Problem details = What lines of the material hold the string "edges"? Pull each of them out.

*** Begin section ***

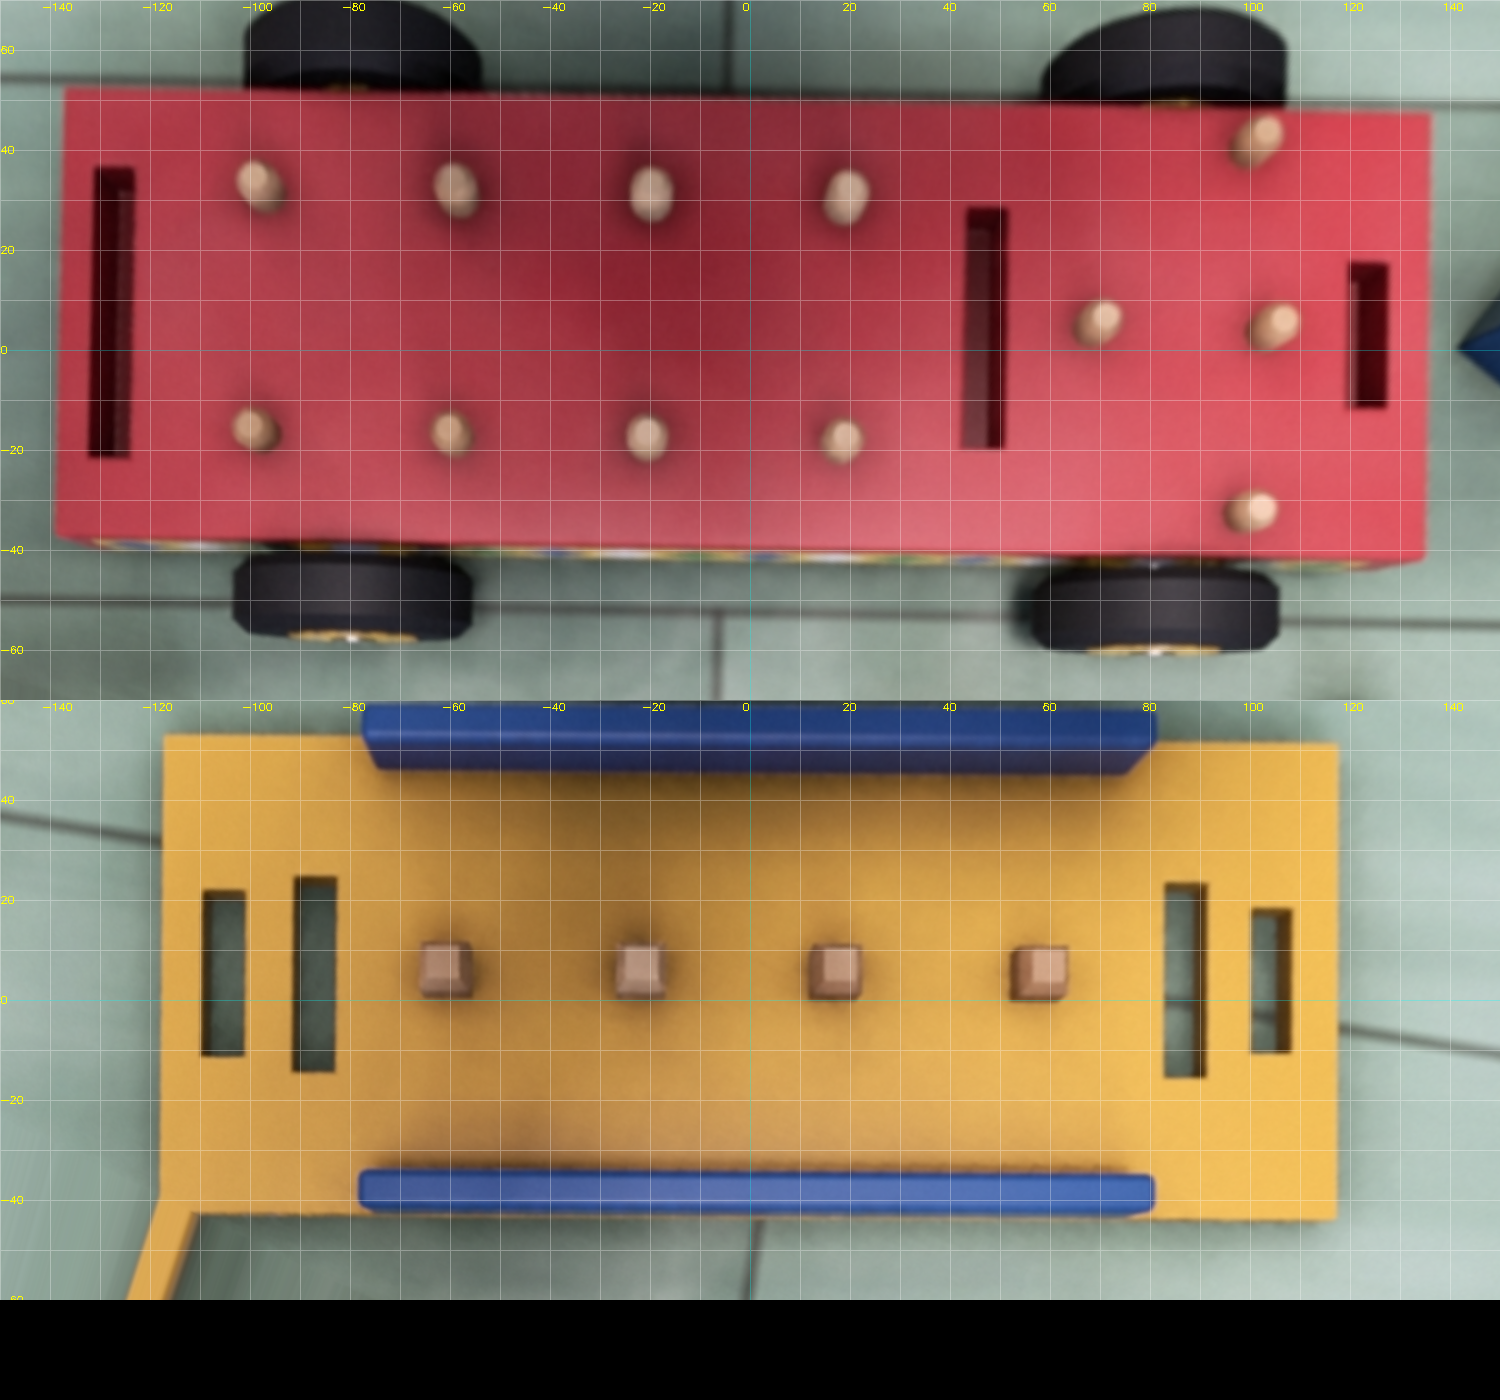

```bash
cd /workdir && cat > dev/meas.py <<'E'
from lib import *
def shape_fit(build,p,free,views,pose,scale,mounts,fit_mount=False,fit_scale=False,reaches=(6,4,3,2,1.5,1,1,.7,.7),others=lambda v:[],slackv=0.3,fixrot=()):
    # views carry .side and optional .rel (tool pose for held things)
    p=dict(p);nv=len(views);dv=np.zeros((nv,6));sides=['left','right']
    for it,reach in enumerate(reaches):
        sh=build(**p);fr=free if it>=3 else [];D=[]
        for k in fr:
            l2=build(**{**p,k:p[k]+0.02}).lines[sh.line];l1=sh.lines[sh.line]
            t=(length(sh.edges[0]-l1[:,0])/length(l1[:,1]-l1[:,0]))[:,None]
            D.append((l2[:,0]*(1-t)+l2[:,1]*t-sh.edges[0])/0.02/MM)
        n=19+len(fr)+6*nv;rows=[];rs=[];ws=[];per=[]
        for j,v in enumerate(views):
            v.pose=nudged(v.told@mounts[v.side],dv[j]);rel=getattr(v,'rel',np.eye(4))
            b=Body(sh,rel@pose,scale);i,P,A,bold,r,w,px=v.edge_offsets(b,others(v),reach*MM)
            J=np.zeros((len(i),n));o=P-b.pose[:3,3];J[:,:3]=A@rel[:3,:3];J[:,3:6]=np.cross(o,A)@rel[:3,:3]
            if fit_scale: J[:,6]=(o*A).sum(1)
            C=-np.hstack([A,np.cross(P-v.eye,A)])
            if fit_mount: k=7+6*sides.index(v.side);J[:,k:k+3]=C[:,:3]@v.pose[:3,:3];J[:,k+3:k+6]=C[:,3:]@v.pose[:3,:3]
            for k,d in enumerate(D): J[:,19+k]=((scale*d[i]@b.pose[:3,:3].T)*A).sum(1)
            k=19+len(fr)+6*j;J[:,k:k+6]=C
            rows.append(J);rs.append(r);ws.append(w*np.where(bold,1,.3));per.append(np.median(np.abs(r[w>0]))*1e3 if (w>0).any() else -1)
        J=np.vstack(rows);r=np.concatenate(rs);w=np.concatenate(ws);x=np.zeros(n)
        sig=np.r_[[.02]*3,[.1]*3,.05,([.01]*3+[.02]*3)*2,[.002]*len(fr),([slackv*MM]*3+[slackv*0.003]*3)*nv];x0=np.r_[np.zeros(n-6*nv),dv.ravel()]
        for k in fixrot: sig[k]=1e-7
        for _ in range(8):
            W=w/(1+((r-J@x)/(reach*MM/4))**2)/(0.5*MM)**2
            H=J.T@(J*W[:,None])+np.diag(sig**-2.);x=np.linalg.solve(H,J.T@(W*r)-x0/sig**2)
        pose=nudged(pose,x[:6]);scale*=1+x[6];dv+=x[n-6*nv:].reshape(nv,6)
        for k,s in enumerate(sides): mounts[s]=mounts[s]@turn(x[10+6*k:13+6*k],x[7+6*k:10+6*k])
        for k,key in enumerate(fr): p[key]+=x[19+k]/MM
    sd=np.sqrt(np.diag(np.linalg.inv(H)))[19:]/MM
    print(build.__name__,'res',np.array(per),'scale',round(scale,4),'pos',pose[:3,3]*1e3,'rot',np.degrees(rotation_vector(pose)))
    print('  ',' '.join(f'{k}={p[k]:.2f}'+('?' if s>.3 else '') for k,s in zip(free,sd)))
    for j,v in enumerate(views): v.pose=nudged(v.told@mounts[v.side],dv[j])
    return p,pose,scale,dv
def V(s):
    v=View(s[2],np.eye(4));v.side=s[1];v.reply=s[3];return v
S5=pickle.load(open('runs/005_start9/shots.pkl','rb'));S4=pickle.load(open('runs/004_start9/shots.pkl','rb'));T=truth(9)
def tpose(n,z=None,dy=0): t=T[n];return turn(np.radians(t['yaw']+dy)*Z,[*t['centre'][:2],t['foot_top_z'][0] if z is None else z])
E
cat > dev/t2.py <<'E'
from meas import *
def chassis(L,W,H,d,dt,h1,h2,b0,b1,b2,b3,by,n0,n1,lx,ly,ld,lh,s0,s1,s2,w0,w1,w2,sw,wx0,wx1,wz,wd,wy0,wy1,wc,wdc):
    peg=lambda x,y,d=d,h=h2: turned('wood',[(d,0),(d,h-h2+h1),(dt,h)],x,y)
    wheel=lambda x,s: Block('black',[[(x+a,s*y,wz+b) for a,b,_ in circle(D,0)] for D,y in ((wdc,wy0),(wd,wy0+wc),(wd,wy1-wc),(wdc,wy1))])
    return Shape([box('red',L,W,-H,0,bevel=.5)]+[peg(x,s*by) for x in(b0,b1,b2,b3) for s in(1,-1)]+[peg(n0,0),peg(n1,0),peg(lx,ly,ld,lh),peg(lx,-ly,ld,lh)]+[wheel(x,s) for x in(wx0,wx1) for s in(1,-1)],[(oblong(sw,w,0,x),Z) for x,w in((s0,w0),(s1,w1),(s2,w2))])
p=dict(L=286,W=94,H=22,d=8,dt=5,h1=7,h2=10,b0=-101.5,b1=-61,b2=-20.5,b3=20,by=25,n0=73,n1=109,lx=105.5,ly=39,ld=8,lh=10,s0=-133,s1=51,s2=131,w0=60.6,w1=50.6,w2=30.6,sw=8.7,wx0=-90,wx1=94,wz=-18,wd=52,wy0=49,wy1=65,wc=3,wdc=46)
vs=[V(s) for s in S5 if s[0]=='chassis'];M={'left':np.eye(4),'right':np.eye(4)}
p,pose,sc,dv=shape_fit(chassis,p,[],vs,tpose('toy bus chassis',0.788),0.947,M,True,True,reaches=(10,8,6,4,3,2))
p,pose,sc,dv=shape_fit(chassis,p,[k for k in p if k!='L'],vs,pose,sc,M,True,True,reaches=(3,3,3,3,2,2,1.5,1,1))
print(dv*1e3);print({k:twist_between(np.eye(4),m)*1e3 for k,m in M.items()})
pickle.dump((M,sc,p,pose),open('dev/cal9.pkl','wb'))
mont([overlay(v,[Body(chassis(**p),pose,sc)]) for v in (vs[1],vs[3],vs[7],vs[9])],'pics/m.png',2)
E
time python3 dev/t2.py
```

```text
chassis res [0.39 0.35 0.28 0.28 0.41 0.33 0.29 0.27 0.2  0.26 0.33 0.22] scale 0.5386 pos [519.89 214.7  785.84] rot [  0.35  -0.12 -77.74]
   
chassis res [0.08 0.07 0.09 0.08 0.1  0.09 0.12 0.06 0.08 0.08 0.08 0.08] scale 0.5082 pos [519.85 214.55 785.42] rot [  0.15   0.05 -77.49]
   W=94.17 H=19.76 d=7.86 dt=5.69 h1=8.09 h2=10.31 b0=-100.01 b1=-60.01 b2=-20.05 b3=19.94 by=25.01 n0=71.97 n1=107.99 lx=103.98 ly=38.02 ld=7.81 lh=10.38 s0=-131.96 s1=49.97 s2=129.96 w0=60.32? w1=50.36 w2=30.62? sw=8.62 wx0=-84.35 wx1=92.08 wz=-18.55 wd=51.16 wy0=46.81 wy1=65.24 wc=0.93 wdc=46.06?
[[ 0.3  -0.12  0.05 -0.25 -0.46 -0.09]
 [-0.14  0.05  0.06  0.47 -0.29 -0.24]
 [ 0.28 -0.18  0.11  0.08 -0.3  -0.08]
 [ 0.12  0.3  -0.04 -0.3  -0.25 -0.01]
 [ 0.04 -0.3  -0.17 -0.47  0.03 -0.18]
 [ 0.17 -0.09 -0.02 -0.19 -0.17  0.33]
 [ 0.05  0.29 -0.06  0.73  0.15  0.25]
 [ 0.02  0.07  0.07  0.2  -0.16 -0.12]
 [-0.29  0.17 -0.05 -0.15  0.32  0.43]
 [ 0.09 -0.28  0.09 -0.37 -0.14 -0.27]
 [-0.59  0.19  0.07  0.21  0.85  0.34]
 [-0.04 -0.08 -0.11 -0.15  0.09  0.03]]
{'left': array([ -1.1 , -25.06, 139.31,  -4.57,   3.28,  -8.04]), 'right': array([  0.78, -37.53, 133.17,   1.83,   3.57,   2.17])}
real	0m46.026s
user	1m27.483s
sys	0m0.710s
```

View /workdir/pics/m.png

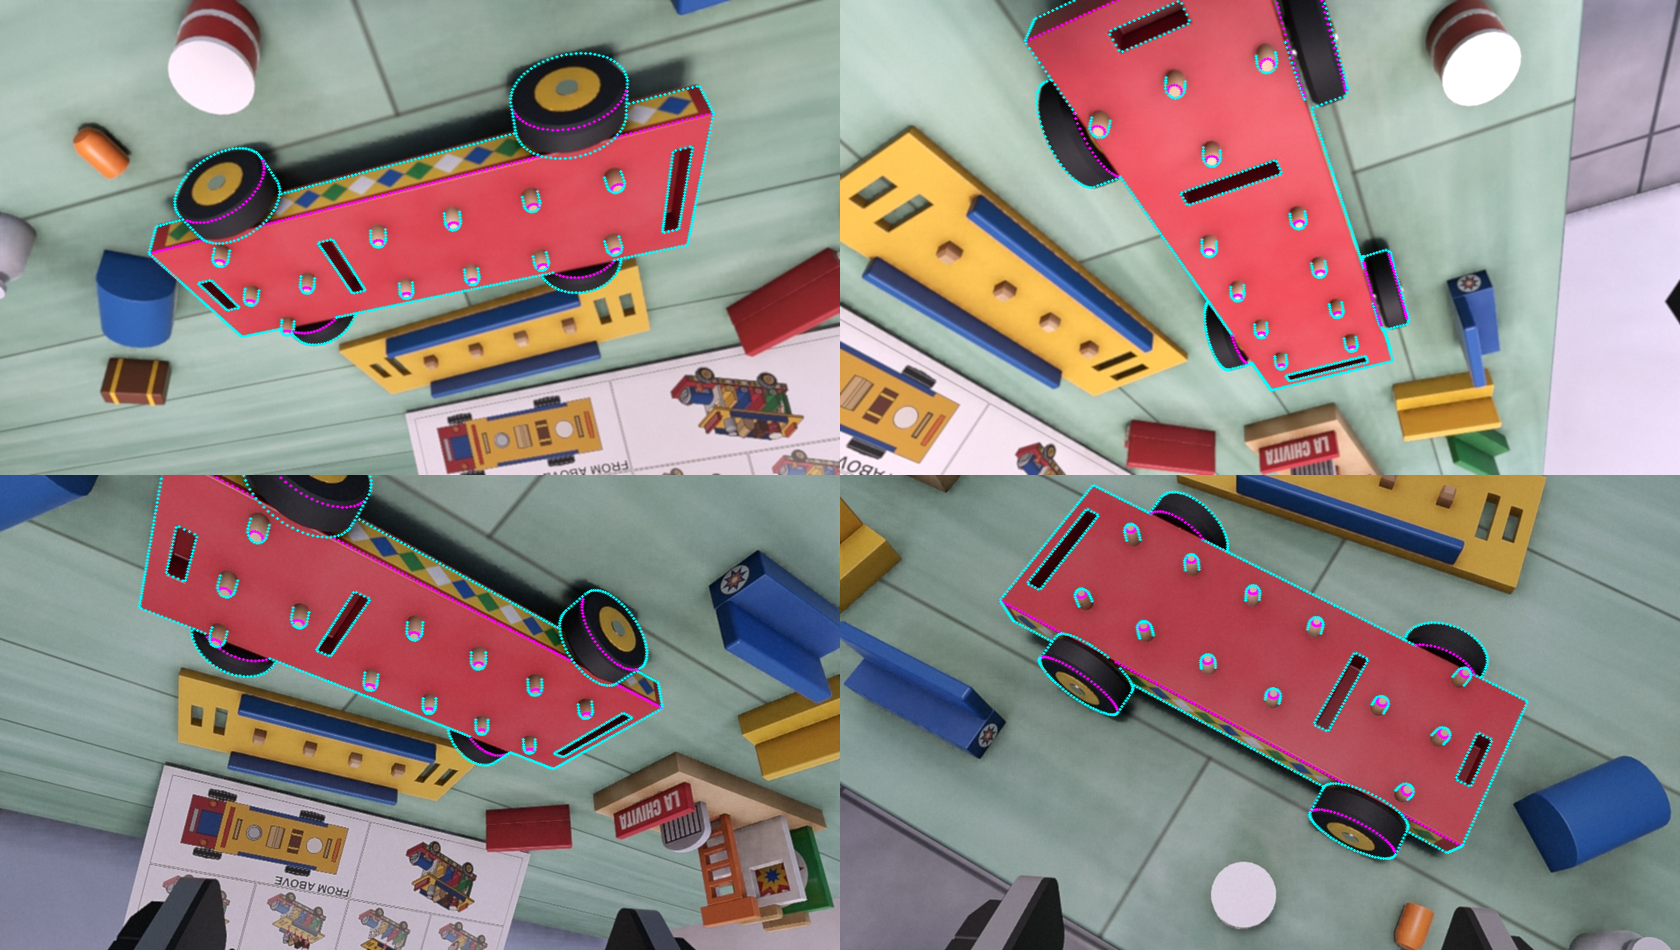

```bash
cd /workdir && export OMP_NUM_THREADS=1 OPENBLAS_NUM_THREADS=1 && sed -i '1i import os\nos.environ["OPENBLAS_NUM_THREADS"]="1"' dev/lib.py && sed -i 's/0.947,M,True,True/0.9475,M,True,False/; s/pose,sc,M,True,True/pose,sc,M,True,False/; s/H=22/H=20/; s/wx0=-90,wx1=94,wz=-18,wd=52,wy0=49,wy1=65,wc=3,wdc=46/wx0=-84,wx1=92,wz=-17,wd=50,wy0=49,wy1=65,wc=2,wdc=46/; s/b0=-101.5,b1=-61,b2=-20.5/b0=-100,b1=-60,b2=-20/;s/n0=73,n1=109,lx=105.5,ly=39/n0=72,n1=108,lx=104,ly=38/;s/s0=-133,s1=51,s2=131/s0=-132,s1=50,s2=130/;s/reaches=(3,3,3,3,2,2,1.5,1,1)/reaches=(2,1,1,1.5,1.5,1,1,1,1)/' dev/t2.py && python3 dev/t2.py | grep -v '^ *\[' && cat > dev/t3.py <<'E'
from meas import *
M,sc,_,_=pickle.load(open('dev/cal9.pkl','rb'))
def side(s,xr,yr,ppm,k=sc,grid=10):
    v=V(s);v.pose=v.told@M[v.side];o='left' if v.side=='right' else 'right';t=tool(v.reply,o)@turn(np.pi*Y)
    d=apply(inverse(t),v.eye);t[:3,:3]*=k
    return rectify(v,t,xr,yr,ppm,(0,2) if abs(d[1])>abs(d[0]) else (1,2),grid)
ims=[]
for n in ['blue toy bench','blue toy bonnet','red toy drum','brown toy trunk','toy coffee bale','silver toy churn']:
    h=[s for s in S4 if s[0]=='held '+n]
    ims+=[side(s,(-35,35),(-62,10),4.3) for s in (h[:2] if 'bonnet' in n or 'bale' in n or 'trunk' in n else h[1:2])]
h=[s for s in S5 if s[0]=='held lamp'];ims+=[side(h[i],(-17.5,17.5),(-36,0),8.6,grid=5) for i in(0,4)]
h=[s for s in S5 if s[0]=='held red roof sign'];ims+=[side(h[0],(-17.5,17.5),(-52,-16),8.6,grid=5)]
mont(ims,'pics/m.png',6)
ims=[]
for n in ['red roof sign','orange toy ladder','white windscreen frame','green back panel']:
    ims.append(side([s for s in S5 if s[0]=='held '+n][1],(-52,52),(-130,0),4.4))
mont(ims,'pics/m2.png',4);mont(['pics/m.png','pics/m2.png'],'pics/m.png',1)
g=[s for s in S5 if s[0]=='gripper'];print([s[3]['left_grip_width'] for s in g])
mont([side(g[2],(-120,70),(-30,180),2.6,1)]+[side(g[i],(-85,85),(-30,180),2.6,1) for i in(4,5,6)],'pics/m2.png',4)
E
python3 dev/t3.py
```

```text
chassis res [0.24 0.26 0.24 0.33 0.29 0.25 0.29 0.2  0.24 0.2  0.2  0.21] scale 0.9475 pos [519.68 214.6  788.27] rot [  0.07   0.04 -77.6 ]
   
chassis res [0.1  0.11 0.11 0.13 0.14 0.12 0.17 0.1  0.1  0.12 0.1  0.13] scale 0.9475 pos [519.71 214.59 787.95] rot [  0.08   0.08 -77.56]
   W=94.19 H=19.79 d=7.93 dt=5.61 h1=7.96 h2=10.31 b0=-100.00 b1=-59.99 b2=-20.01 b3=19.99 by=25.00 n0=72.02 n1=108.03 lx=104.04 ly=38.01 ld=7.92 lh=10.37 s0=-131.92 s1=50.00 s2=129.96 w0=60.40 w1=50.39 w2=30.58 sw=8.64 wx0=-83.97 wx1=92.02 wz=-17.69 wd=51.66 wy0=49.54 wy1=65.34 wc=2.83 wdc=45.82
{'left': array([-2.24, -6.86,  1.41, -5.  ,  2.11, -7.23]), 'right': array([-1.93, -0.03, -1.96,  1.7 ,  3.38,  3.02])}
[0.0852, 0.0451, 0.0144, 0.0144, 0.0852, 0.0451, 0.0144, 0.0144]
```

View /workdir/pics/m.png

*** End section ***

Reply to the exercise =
            t=(length(sh.edges[0]-l1[:,0])/length(l1[:,1]-l1[:,0]))[:,None]
            D.append((l2[:,0]*(1-t)+l2[:,1]*t-sh.edges[0])/0.02/MM)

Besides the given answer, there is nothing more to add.